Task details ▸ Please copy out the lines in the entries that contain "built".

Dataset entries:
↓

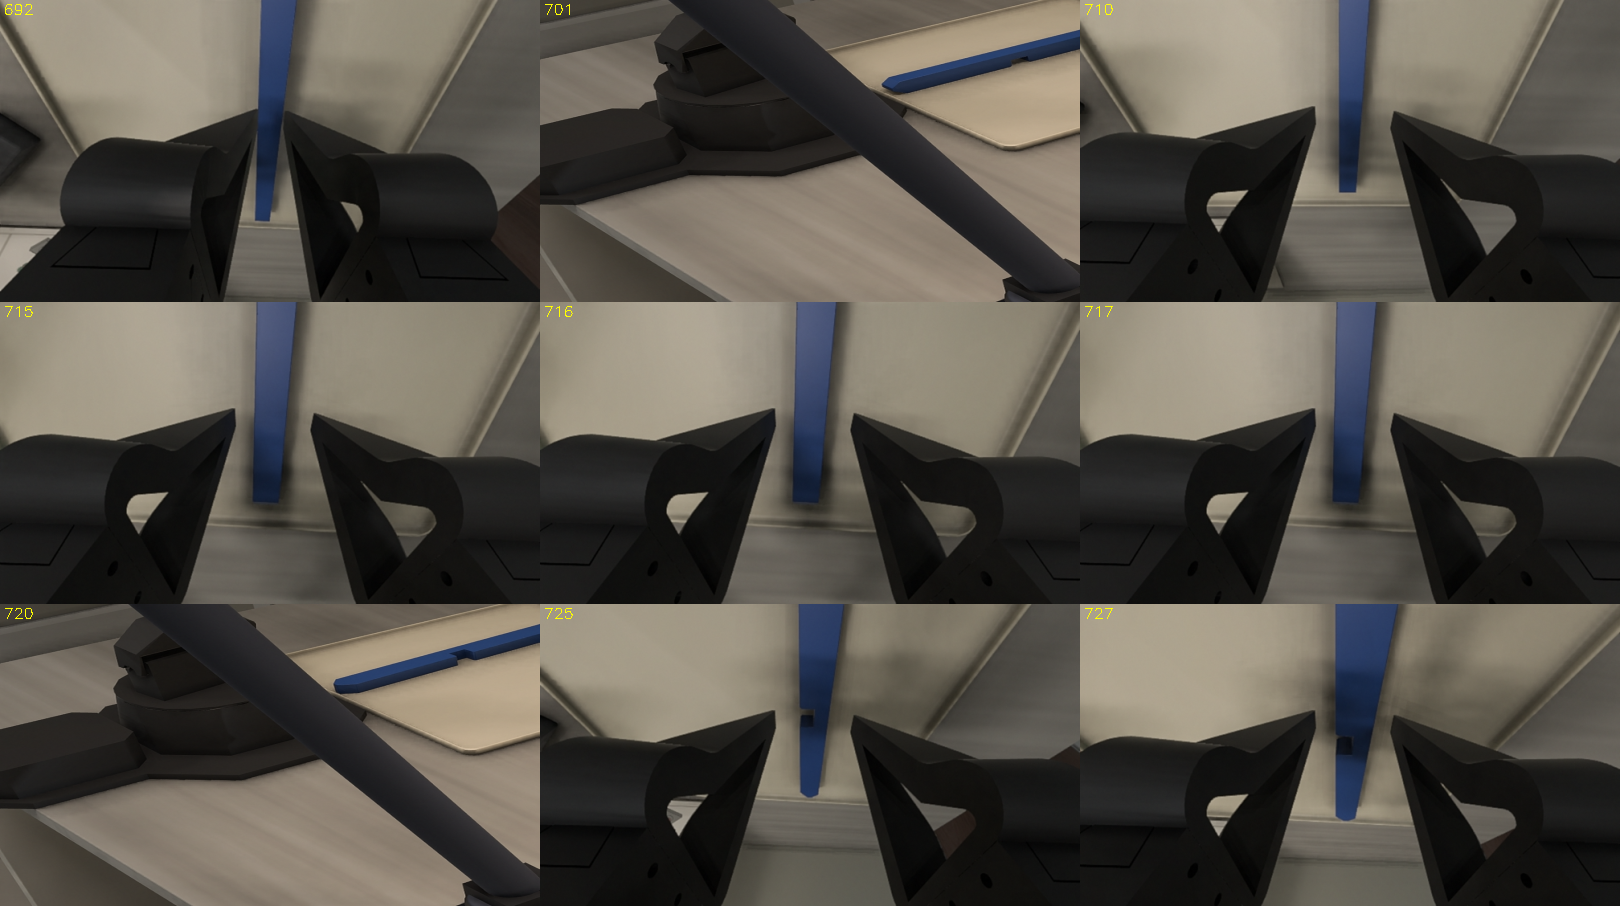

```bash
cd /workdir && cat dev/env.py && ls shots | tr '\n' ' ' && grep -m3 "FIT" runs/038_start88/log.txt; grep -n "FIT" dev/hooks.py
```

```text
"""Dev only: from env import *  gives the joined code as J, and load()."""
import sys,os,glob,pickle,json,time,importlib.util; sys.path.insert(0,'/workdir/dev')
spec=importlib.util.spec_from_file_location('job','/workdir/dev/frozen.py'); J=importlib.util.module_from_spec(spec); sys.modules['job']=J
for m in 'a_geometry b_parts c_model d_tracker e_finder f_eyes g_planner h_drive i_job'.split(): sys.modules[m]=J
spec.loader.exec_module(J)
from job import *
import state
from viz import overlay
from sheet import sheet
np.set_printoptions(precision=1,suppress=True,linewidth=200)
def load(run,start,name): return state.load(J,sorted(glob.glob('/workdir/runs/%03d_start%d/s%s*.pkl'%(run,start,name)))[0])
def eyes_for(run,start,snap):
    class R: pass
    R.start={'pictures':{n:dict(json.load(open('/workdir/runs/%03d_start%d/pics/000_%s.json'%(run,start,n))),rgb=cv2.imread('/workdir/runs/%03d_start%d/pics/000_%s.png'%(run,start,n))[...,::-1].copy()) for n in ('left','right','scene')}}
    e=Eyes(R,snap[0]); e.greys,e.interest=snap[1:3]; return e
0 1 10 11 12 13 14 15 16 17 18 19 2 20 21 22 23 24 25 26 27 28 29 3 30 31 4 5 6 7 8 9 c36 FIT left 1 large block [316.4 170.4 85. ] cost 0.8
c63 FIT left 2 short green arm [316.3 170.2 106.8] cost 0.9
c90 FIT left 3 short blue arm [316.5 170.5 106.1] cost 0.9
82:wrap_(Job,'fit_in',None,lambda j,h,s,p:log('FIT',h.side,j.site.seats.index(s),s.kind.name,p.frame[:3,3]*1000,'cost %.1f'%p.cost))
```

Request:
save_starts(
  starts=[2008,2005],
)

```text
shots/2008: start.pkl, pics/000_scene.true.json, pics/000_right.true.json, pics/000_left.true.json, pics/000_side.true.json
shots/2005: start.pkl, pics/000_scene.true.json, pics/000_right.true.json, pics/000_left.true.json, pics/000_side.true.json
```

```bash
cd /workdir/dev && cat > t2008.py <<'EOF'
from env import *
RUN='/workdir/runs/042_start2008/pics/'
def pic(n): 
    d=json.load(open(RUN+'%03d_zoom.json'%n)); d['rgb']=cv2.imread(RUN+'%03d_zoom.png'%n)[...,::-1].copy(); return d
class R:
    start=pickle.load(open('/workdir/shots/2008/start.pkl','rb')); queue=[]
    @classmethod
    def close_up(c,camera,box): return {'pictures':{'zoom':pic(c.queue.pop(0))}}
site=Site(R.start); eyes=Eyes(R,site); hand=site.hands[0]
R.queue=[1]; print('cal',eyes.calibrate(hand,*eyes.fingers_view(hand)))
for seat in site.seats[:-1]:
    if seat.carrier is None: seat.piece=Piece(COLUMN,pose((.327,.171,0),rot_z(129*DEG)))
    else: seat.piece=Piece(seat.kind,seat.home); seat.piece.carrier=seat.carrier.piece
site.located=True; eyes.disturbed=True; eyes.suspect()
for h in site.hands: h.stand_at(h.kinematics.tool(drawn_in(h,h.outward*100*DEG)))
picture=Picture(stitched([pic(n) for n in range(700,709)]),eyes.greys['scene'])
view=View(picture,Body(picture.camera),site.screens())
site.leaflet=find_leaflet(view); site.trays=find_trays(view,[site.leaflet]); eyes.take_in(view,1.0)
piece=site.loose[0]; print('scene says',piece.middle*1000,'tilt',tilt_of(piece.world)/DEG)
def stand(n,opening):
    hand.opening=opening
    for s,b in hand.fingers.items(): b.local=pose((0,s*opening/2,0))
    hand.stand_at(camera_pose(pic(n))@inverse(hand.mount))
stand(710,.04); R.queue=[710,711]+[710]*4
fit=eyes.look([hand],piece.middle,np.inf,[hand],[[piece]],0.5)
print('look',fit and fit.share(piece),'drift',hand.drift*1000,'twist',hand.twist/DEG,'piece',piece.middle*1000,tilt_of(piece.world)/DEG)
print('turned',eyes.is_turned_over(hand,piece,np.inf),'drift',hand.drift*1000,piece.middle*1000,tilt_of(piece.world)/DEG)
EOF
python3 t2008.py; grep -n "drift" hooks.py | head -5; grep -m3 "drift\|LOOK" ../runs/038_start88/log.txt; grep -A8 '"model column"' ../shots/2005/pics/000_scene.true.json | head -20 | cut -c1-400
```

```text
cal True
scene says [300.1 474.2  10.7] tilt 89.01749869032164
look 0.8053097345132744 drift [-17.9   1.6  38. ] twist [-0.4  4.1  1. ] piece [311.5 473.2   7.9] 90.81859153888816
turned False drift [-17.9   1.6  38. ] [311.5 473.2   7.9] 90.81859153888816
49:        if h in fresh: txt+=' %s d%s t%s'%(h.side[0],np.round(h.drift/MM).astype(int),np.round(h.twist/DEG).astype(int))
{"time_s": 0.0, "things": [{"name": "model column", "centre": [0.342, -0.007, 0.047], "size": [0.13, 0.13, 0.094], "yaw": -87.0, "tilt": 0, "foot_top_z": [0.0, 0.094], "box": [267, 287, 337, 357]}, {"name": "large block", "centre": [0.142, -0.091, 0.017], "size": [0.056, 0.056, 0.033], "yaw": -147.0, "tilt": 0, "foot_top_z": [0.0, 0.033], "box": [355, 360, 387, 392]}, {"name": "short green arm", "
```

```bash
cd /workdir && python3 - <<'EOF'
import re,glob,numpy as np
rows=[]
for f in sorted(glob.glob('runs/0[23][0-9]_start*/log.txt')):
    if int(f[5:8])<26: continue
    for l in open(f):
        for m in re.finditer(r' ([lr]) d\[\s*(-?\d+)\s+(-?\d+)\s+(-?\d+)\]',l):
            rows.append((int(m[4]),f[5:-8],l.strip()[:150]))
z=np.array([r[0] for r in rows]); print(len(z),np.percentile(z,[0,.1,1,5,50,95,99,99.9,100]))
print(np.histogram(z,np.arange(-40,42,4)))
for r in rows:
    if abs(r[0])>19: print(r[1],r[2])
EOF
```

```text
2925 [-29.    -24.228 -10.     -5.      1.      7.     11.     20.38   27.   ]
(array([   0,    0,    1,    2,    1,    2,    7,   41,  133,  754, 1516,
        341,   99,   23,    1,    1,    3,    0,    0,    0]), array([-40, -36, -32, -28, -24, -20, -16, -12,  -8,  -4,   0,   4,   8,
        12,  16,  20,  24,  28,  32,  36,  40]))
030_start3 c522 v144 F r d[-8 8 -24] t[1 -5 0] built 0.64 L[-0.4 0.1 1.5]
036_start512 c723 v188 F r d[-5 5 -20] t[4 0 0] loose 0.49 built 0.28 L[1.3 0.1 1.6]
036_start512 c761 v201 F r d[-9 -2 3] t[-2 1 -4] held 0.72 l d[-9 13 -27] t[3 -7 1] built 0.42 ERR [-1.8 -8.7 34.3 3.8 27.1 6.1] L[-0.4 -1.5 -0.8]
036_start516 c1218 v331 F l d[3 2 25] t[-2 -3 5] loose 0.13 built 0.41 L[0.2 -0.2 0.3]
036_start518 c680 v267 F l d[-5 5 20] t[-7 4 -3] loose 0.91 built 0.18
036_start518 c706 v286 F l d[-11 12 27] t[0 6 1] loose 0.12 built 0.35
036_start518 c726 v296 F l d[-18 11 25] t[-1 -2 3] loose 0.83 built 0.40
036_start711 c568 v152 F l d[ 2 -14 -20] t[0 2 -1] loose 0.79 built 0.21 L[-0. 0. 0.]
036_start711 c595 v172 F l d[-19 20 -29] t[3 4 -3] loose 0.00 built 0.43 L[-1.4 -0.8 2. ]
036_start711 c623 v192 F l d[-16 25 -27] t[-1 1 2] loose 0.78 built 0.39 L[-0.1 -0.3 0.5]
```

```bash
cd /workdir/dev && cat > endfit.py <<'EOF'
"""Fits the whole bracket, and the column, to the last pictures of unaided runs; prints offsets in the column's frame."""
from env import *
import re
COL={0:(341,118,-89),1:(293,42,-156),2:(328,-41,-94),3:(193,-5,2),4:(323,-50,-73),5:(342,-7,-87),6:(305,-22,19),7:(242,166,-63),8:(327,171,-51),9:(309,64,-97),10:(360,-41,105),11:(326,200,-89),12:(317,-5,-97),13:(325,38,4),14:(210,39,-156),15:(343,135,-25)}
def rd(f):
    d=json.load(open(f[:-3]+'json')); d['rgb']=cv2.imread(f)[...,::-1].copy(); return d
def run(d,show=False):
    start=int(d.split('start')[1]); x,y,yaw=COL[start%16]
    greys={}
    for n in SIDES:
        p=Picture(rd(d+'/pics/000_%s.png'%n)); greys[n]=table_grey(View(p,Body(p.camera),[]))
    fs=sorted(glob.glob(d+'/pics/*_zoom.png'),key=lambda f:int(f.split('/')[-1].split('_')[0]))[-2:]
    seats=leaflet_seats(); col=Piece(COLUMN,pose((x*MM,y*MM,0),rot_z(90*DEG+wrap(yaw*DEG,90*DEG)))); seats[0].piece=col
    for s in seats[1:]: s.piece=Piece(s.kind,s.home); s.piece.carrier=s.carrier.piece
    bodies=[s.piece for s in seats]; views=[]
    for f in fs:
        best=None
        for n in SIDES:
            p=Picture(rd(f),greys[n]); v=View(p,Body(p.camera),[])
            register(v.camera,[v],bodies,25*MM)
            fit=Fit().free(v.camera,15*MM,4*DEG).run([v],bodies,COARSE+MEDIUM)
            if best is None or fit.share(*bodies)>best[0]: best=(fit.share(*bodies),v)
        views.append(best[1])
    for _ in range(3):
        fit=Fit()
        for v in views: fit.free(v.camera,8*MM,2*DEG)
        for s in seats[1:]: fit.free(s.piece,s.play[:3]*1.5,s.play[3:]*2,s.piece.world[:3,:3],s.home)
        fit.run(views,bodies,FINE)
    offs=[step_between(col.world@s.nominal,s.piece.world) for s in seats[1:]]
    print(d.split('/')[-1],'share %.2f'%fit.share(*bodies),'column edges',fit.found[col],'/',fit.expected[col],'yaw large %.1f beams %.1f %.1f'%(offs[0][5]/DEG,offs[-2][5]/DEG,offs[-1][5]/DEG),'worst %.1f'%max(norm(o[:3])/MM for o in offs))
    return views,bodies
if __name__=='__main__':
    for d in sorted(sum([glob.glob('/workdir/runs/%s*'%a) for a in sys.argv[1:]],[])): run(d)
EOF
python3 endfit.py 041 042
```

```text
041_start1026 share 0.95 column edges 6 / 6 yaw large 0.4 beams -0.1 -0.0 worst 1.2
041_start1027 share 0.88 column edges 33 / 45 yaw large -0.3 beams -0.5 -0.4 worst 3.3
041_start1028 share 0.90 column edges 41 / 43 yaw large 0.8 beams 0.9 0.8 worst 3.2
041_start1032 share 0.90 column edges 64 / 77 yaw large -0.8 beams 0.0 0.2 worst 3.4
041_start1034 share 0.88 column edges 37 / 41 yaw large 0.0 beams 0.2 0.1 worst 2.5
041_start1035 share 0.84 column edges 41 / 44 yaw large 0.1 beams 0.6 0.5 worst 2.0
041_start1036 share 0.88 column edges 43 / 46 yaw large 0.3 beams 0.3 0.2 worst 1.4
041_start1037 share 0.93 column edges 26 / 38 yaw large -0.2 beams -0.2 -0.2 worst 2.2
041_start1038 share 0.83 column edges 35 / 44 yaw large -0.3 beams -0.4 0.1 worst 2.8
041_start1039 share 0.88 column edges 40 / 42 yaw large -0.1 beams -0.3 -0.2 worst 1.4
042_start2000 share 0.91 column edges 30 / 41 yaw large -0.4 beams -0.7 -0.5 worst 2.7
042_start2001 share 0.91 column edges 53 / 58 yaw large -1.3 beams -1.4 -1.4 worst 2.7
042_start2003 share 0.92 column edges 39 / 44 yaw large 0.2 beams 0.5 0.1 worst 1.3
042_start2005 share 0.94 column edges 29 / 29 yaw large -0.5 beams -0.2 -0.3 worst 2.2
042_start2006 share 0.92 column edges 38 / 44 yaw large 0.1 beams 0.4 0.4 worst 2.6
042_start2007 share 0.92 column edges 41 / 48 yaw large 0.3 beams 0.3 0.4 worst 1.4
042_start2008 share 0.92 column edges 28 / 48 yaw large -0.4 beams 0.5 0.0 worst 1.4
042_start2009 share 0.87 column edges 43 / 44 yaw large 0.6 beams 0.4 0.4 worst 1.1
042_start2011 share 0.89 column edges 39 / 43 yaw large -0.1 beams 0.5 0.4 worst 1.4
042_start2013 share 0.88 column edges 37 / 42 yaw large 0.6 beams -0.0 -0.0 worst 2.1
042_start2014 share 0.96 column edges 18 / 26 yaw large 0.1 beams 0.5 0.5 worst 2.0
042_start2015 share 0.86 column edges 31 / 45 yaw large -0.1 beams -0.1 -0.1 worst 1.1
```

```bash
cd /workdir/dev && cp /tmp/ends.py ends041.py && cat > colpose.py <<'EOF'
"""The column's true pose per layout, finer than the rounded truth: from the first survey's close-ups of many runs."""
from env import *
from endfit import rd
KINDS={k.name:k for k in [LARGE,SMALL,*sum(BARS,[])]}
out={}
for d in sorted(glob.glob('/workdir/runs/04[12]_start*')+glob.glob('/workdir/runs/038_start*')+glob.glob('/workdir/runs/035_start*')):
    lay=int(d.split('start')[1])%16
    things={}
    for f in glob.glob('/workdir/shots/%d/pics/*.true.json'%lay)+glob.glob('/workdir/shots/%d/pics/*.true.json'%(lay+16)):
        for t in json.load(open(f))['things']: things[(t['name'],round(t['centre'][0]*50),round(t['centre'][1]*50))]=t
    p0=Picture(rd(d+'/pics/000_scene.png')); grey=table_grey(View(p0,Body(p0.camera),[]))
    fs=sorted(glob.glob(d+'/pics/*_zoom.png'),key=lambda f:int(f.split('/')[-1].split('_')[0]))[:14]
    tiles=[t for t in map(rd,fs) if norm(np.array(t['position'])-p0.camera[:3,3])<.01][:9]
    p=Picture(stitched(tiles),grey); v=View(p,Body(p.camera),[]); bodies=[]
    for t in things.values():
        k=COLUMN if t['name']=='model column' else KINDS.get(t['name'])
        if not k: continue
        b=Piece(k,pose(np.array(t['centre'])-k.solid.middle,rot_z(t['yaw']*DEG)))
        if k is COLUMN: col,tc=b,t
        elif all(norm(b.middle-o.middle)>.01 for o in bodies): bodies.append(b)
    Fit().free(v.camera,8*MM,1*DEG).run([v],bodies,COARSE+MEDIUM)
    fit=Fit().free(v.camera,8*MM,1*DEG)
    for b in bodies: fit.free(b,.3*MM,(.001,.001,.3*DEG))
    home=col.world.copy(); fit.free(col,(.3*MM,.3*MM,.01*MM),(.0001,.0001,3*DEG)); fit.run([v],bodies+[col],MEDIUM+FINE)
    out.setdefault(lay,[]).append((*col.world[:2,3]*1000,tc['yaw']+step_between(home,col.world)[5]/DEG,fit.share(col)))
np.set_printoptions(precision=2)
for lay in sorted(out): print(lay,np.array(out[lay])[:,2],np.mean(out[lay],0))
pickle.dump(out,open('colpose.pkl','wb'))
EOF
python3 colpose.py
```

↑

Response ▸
030_start3 c522 v144 F r d[-8 8 -24] t[1 -5 0] built 0.64 L[-0.4 0.1 1.5]
036_start512 c723 v188 F r d[-5 5 -20] t[4 0 0] loose 0.49 built 0.28 L[1.3 0.1 1.6]
036_start512 c761 v201 F r d[-9 -2 3] t[-2 1 -4] held 0.72 l d[-9 13 -27] t[3 -7 1] built 0.42 ERR [-1.8 -8.7 34.3 3.8 27.1 6.1] L[-0.4 -1.5 -0.8]
036_start516 c1218 v331 F l d[3 2 25] t[-2 -3 5] loose 0.13 built 0.41 L[0.2 -0.2 0.3]
036_start518 c680 v267 F l d[-5 5 20] t[-7 4 -3] loose 0.91 built 0.18
036_start518 c706 v286 F l d[-11 12 27] t[0 6 1] loose 0.12 built 0.35
036_start518 c726 v296 F l d[-18 11 25] t[-1 -2 3] loose 0.83 built 0.40
036_start711 c568 v152 F l d[ 2 -14 -20] t[0 2 -1] loose 0.79 built 0.21 L[-0. 0. 0.]
036_start711 c595 v172 F l d[-19 20 -29] t[3 4 -3] loose 0.00 built 0.43 L[-1.4 -0.8 2. ]
036_start711 c623 v192 F l d[-16 25 -27] t[-1 1 2] loose 0.78 built 0.39 L[-0.1 -0.3 0.5]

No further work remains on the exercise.